Here's the weeks' earnings spreadsheet:
Spreadsheet Link
From what I saw of last week (admittedly not as much as I would have liked), it would appear that this the market is entering the "Beginning of the End" phase. It would appear that participants are slowly realizing that stocks aren't cheap, EPS forecasts really should be pessimistic, yields are garbage, and the banks are likely still hosed.
As far as the earnings releases, this week there are far fewer (in fact almost zero) big names like DELL or HPQ that can really shift an entire sector. There are, however, far more of the smaller float/high short interest shares that quite often lend themselves to profitable strangle/straddle strategies. Additonally, there are many companies that are hitting new 52-week lows. I'm going to post the spreadsheet up first, and then do the full run-down later this evening as an update to this post.
(Update)
Monday: CMED, EIX, FCN, OSG and PDLI are all within 5% of their 52-week lows. Several others have short percentages greater than 10%. Unfortunately, the past quarter's performance of most of these has been spotty in terms of magnitude of movement, particularly relative to current IV levels. I will say that it if TWGP doesn't say something pretty great that it could easily be headed for the 52-week low.
Tuesday: High-flying retailer AZO. Interestingly, it hit a 52-week HIGH last week at 148.50. Go figure. I'd guess that 136 would be about the low side if profit taking occurs with an absolute line of 125 in the event of a debacle. Still, the chart of this one is a freakishly bullish in an ugly market. Speculative solar play TSL. It should be mentioned that FSLR was shellacked last week. TSL doesn't have quite the stratospheric PE level that FSLR did and it is also in the single digits.
Wednesday: BJ must have come out with something good last Friday since it spiked hard for a 6% gain. JOYG intrigues me as a potential gamble on the long side, because I don't see the implied low price being hit. PETM has a nice upward channel forming with the 50SMA as the lower bound. The SMA(200) is at 20.88 to provide some resistance and the upper channel line would be around 21.75. SIGM has a nice level set up right at the SMA(200) around 13.75. However, it has a large short interest (which might have been covered and account for the large gap between 12.40 and 13.40). If I were going to lay odds, I'd guess the gap will be closed more solidly. TOL rounds out the bigger names on Wednesday.

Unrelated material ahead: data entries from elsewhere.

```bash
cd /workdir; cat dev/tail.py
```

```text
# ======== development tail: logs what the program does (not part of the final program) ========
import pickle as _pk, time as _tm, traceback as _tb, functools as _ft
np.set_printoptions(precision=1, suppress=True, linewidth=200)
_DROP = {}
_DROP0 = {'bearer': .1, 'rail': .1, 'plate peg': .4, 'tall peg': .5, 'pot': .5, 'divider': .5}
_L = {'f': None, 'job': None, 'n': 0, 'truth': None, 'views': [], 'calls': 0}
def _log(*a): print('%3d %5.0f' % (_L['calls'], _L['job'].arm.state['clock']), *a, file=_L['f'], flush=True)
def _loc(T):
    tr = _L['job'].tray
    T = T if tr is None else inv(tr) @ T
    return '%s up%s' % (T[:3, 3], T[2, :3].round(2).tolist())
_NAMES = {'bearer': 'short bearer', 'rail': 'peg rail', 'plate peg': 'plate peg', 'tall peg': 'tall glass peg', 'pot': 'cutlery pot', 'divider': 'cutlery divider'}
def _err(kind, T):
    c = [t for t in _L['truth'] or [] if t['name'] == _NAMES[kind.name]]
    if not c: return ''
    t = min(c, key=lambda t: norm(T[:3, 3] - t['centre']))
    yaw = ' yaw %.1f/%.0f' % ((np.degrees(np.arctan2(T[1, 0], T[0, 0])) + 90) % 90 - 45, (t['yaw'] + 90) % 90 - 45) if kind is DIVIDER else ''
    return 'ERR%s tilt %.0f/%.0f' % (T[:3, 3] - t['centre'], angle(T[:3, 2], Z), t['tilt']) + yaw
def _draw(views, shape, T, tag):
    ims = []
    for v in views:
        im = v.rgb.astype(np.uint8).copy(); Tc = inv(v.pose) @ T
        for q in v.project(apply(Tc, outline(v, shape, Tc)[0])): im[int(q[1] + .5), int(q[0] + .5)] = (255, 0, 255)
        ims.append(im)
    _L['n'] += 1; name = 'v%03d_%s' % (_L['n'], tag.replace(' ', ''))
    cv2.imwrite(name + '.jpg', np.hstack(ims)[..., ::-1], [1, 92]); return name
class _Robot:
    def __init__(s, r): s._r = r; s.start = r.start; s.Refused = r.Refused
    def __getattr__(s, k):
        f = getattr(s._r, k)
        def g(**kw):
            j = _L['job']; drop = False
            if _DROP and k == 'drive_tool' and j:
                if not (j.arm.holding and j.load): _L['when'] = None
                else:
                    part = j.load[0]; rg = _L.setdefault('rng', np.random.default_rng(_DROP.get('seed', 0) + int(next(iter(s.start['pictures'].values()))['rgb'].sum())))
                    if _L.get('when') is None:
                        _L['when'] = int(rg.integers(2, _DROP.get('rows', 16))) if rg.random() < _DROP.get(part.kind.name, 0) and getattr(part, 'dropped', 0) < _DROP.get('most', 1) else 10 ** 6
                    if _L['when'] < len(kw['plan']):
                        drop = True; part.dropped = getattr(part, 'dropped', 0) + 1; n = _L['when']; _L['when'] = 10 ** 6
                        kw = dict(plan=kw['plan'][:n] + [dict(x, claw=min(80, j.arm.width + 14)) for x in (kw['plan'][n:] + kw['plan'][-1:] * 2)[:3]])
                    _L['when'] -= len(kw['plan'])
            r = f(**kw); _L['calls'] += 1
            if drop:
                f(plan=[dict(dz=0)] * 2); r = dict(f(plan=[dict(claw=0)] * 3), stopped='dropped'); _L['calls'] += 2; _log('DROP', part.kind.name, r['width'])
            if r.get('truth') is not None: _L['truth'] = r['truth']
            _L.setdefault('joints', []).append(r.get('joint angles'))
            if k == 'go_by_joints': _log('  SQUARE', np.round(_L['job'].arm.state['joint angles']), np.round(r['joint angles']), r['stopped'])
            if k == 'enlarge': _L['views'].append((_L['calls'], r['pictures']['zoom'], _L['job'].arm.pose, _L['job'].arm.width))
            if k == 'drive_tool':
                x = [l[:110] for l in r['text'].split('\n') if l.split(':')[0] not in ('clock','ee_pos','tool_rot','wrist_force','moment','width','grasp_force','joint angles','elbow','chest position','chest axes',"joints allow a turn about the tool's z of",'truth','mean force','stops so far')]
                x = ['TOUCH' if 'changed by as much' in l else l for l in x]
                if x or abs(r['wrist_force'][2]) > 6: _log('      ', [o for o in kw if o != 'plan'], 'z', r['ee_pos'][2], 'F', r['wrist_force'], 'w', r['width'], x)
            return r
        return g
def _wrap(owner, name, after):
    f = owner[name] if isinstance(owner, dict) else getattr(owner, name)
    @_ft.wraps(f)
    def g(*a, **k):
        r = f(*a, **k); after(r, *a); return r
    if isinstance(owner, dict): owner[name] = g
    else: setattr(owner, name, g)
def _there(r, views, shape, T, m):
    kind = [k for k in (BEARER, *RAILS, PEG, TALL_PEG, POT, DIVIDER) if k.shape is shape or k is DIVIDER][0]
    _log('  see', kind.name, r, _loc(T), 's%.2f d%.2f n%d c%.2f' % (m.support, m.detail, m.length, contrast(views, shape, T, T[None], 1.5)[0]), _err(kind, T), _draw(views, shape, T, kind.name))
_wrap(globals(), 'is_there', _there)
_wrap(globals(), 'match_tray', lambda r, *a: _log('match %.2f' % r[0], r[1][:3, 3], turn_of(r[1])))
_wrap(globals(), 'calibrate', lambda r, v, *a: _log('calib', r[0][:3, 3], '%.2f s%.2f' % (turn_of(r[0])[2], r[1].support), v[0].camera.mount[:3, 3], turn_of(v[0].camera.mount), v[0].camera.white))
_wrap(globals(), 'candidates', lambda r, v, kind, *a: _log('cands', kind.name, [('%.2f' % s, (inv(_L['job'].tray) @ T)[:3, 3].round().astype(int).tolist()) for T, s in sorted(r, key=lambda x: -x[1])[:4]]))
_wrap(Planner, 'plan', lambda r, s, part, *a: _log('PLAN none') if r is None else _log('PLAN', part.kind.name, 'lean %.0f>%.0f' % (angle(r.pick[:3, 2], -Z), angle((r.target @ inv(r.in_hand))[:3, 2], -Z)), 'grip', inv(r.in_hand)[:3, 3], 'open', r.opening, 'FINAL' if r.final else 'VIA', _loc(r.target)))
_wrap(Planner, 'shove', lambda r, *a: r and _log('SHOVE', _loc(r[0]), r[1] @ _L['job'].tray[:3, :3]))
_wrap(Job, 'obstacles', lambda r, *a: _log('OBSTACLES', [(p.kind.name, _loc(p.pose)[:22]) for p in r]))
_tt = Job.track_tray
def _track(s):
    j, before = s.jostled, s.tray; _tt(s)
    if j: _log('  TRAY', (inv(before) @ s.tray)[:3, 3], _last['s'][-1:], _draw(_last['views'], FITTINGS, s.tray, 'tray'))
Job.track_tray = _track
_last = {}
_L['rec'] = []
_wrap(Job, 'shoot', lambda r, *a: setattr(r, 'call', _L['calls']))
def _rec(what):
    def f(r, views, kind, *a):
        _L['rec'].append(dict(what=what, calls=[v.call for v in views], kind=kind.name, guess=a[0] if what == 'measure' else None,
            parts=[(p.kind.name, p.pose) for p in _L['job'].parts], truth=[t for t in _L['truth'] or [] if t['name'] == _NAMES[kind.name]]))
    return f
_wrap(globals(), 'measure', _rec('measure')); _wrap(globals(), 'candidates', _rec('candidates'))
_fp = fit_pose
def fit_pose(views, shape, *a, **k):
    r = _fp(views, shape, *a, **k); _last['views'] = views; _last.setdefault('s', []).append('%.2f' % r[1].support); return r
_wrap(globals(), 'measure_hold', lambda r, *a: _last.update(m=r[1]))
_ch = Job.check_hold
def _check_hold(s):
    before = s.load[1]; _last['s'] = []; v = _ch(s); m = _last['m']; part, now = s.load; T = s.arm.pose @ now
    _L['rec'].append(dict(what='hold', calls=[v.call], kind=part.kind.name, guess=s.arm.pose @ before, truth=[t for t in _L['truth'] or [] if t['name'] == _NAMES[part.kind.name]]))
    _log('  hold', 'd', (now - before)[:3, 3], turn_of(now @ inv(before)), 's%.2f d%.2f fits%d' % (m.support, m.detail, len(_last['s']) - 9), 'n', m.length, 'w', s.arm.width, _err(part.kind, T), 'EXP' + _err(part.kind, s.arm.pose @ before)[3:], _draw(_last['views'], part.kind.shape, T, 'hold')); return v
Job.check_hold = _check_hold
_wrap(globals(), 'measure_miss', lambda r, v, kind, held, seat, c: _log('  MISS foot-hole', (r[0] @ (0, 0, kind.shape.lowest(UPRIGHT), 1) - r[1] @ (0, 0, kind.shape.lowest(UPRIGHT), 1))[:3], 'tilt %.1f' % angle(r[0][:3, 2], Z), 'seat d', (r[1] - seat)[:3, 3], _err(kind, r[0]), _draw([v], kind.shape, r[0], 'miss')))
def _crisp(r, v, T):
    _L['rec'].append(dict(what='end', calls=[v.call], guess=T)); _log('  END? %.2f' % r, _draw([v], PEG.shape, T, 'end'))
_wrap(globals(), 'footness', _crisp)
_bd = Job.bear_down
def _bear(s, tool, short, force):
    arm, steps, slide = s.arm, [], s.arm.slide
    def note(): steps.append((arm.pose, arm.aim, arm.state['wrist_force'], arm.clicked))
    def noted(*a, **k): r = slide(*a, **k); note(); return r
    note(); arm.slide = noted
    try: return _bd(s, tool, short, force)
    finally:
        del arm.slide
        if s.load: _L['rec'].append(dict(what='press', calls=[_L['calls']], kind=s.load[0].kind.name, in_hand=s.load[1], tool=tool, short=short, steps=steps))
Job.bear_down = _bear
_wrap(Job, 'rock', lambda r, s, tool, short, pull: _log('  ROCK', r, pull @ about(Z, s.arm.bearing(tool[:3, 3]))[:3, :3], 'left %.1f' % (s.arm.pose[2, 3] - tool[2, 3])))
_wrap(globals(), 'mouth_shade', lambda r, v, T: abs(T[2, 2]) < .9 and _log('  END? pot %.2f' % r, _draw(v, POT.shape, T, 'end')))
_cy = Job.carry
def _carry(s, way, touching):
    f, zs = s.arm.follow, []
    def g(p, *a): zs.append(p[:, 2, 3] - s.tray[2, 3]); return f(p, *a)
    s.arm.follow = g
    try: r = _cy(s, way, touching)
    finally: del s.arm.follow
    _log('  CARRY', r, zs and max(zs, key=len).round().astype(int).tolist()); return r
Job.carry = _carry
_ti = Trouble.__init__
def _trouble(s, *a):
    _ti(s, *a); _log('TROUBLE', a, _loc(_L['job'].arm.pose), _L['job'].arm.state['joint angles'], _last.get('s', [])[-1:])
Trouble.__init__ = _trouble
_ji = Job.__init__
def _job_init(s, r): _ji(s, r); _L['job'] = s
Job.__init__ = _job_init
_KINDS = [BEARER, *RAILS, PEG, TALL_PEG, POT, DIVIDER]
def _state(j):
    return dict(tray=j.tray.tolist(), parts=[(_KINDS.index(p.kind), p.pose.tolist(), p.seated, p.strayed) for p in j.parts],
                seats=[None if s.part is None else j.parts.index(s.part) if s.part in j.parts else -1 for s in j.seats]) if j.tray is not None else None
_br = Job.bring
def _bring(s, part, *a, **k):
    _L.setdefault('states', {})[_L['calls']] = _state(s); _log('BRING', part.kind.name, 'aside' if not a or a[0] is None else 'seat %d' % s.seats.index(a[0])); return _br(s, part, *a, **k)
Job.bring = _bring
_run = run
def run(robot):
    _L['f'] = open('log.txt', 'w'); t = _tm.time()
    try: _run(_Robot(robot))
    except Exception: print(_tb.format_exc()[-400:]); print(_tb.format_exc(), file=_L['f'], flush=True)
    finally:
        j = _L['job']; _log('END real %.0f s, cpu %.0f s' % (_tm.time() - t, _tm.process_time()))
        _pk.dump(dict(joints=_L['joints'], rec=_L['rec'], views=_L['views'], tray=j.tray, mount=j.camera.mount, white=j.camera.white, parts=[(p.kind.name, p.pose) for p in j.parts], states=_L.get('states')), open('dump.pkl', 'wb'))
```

Thursday: CIEN has been volatile 3 out of the past 4 quarters but not at the level that the options are pricing. IPI strikes me as a poor-man's POT, but I've heard that potash isn't moving lately and it has little to do with price. Still, the daily chart looks cautiously bullish. URBN has put a small and steady run from it's Dec/Jan lows but it feels to me like they better say something good or else.
Friday: Women's retailer ANN and PBR (not the beer).
One thing that struck me was the considerable variance in the daily charts. There are several that are outright bullish (AZO & PETM for example) and some that have literally no supports left (FCN & OSG as examples). I didn't get to tune in much on Friday and I'm still playing catch up from the weekend. But the fact that SPY never really threatened to overtake Thursday's closing price during Friday's session doesn't exactly engender confidence. Re-iterating my comments above, I think that the horror of what the year holds is finally being realized by investors.
A final note: I find it appalling that Bill Gross is constantly given a platform in the financial media to talk up his book in the guise of "what's best for the US economic system" without anyone calling him out on it. However, his recent statement about equities in the US being dead deserves a little attention. Yes, it's hyperbolic and shrill and it is coming from the kingpin of the bond world. But he is right when he asks why any investor would hold equities with crappy yield and tons of risk when they are the lowest slot on the totem-pole in event of a bankruptcy? About a year back, VZ floated an issue that I believe had a coupon of 8 7/8. Why would you buy the common shares without a guaranteed dividend and a decent chance of further erosion of capital? This is the other side of the coin of my earlier thesis that the equities market is going to emerge from this episode as one in which investors buy shares for dividend yields - big boring companies like KO and JNJ that pay regular dividends and have a solid track record of doing so for many years on end. One play that could be worthwhile is selling puts on these types of stocks in an IRA or some other long-term account - assuming you have the free cash to do so - at a price you'd be comfortable owning. Even if the puts aren't exercised on you, you've generated a little bit of income. And if they do, you have companies that can generate income with some dependability and then you can also sell calls against them each month. Just an idea. Some time this week I'm going to work a bit more on the dividend vs EPS relative changes. So keep an eye out for that.